No terceiro ato surge um herói encapuzado. O mártir afinal não é bem mártir e Ruffo entende que para deitar o mecanismo abaixo é essencial agir sem as amarras de quem voluntária ou involuntariamente está dentro do sistema. Mas agora, o mesmo Ruffo tem capa de herói e a dada altura tem um “momento eureka!” sobre o funcionamento de tudo.

É um arranjo de Padilha para tornar tangível o funcionamento da coisa. Ruffo tem um problema no esgoto da casa. Chama o serviço responsável para tratar desses assuntos na cidade, mas o trabalho vai demorar mais tempo do que o desejado. Contacta outra pessoa, cujo nome foi dado pela empresa anterior, e a coisa parece que se pode resolver mais fácil e rapidamente. Pergunta o preço e acha exagerado. E começa a percorrer com o seu contacto o custo das coisas (material, mão-de-obra, etc.). Percebe que o valor que lhe está a ser cobrado não faz qualquer sentido. É exagerado. Grande parte do dinheiro não irá para custos nem para a mão-de-obra, mas para o tipo que passou o contacto. A lógica parece natural, até justificada, e Ruffo dá o salto dessa lógica para o funcionamento do país. Desenha as coisas num quadro e tudo.

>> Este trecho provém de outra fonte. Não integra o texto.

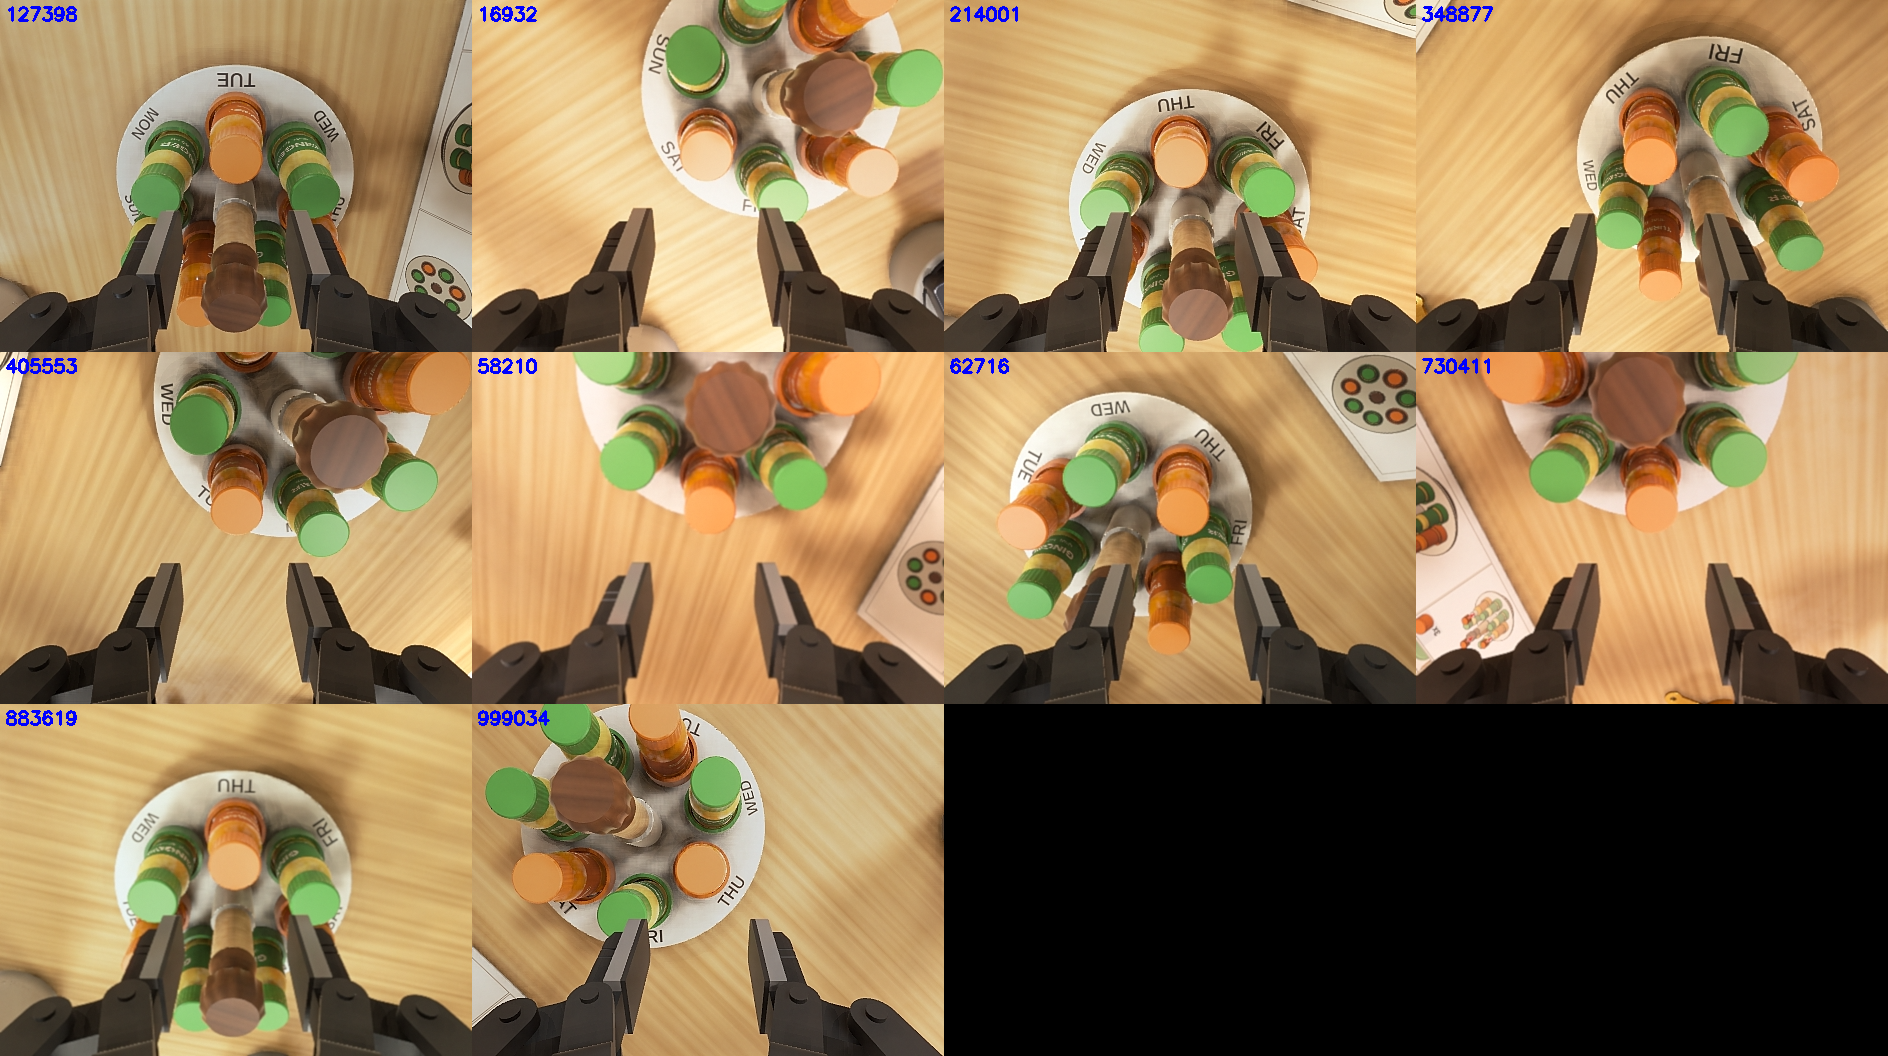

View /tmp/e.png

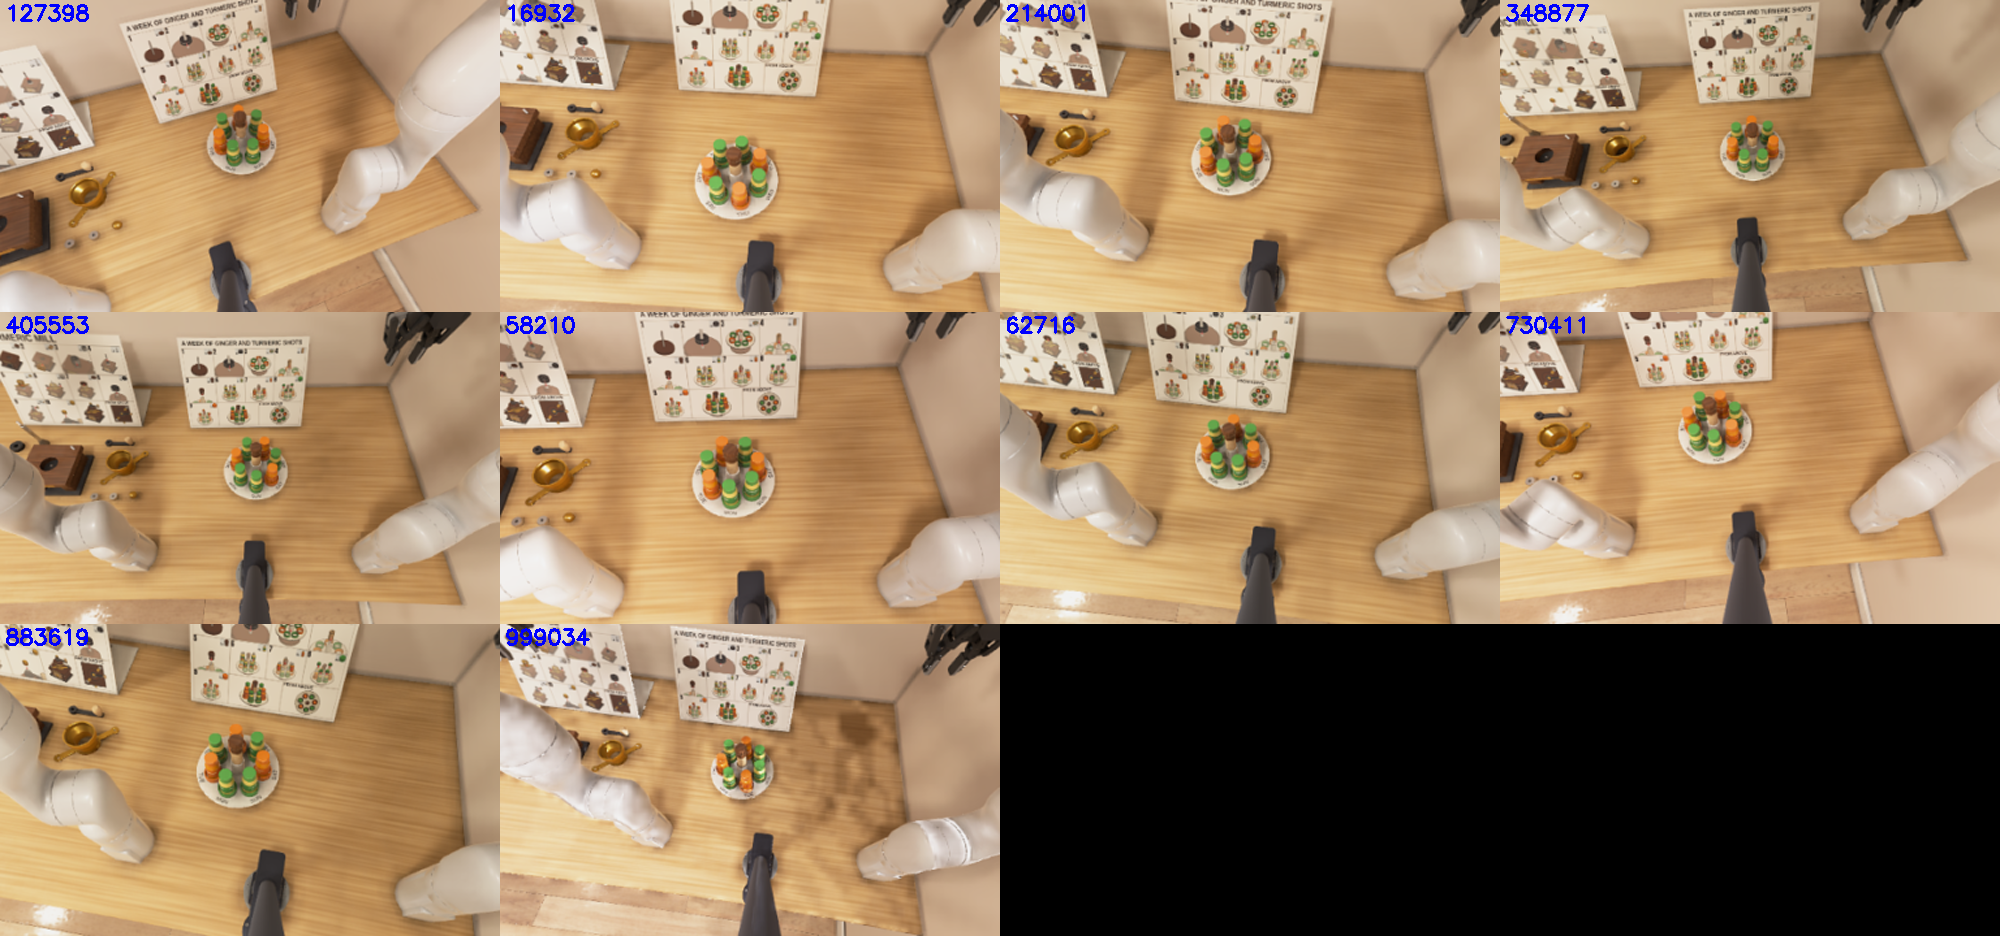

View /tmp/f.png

Aí se dá a segunda derrota do protagonista. Algo que ele sabia e que ainda não tinha sido exposto de forma tão clara: o mecanismo está em todo o lado e é impossível desmontá-lo. Podem-se tirar peças mas serão trocadas por outras. É algo intrínseco ao funcionamento daquele Brasil e que funciona a todos os níveis da sociedade, favorecendo os mesmos ou, então, os que integram essa lógica. Se em “A Casa de Papel” há uma vitória contra o sistema porque se resolve lutar contra ele com as mesmas armas, em “O Mecanismo” explora-se a perpetuação do alvo que a série espanhola quis atingir.